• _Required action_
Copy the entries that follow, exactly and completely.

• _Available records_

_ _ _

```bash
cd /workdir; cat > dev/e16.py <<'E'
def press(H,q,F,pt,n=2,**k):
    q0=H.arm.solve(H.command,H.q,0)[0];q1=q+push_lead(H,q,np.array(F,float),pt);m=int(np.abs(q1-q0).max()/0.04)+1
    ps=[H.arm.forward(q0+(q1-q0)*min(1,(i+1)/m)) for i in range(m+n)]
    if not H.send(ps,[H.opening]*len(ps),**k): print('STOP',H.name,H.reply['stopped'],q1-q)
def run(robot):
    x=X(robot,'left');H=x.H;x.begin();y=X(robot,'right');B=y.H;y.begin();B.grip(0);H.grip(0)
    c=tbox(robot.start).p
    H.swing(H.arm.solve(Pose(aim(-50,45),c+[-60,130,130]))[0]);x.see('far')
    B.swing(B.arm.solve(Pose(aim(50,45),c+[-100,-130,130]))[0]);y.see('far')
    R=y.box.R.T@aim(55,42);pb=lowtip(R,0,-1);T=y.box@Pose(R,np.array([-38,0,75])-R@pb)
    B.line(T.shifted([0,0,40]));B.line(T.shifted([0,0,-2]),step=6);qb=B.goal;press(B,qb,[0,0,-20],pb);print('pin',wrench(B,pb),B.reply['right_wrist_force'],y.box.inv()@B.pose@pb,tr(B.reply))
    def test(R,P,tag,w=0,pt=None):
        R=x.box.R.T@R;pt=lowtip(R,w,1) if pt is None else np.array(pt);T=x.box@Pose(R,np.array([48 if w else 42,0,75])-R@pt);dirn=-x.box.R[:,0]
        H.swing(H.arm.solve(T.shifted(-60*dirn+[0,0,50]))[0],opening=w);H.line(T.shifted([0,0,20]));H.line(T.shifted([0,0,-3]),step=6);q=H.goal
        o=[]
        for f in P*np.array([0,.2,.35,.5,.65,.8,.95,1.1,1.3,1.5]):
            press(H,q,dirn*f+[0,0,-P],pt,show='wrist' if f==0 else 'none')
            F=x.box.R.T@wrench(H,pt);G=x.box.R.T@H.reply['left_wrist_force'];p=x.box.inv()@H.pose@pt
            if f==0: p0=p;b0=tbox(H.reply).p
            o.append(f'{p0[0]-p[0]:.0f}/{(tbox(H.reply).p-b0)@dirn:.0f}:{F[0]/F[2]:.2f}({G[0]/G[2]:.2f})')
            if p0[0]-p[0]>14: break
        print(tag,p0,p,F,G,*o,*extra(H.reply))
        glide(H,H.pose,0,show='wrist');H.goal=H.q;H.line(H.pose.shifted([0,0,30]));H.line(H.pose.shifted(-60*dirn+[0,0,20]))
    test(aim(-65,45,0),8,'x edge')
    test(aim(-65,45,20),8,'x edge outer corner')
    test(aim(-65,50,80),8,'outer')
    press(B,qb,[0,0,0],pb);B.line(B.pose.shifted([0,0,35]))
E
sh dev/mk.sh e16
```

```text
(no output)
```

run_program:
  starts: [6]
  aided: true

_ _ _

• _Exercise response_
```bash
cd /workdir; cat > dev/e16.py <<'E'
def press(H,q,F,pt,n=2,**k):
    q0=H.arm.solve(H.command,H.q,0)[0];q1=q+push_lead(H,q,np.array(F,float),pt);m=int(np.abs(q1-q0).max()/0.04)+1
    ps=[H.arm.forward(q0+(q1-q0)*min(1,(i+1)/m)) for i in range(m+n)]
    if not H.send(ps,[H.opening]*len(ps),**k): print('STOP',H.name,H.reply['stopped'],q1-q)
def run(robot):
    x=X(robot,'left');H=x.H;x.begin();y=X(robot,'right');B=y.H;y.begin();B.grip(0);H.grip(0)
    c=tbox(robot.start).p
    H.swing(H.arm.solve(Pose(aim(-50,45),c+[-60,130,130]))[0]);x.see('far')
    B.swing(B.arm.solve(Pose(aim(50,45),c+[-100,-130,130]))[0]);y.see('far')
    R=y.box.R.T@aim(55,42);pb=lowtip(R,0,-1);T=y.box@Pose(R,np.array([-38,0,75])-R@pb)
    B.line(T.shifted([0,0,40]));B.line(T.shifted([0,0,-2]),step=6);qb=B.goal;press(B,qb,[0,0,-20],pb);print('pin',wrench(B,pb),B.reply['right_wrist_force'],y.box.inv()@B.pose@pb,tr(B.reply))
    def test(R,P,tag,w=0,pt=None):
        R=x.box.R.T@R;pt=lowtip(R,w,1) if pt is None else np.array(pt);T=x.box@Pose(R,np.array([48 if w else 42,0,75])-R@pt);dirn=-x.box.R[:,0]
        H.swing(H.arm.solve(T.shifted(-60*dirn+[0,0,50]))[0],opening=w);H.line(T.shifted([0,0,20]));H.line(T.shifted([0,0,-3]),step=6);q=H.goal
        o=[]
        for f in P*np.array([0,.2,.35,.5,.65,.8,.95,1.1,1.3,1.5]):
            press(H,q,dirn*f+[0,0,-P],pt,show='wrist' if f==0 else 'none')
            F=x.box.R.T@wrench(H,pt);G=x.box.R.T@H.reply['left_wrist_force'];p=x.box.inv()@H.pose@pt
            if f==0: p0=p;b0=tbox(H.reply).p
            o.append(f'{p0[0]-p[0]:.0f}/{(tbox(H.reply).p-b0)@dirn:.0f}:{F[0]/F[2]:.2f}({G[0]/G[2]:.2f})')
            if p0[0]-p[0]>14: break
        print(tag,p0,p,F,G,*o,*extra(H.reply))
        glide(H,H.pose,0,show='wrist');H.goal=H.q;H.line(H.pose.shifted([0,0,30]));H.line(H.pose.shifted(-60*dirn+[0,0,20]))
    test(aim(-65,45,0),8,'x edge')
    test(aim(-65,45,20),8,'x edge outer corner')
    test(aim(-65,50,80),8,'outer')
    press(B,qb,[0,0,0],pb);B.line(B.pose.shifted([0,0,35]))
E
sh dev/mk.sh e16
```

```text
(no output)
```

run_program:
  starts: [6]
  aided: true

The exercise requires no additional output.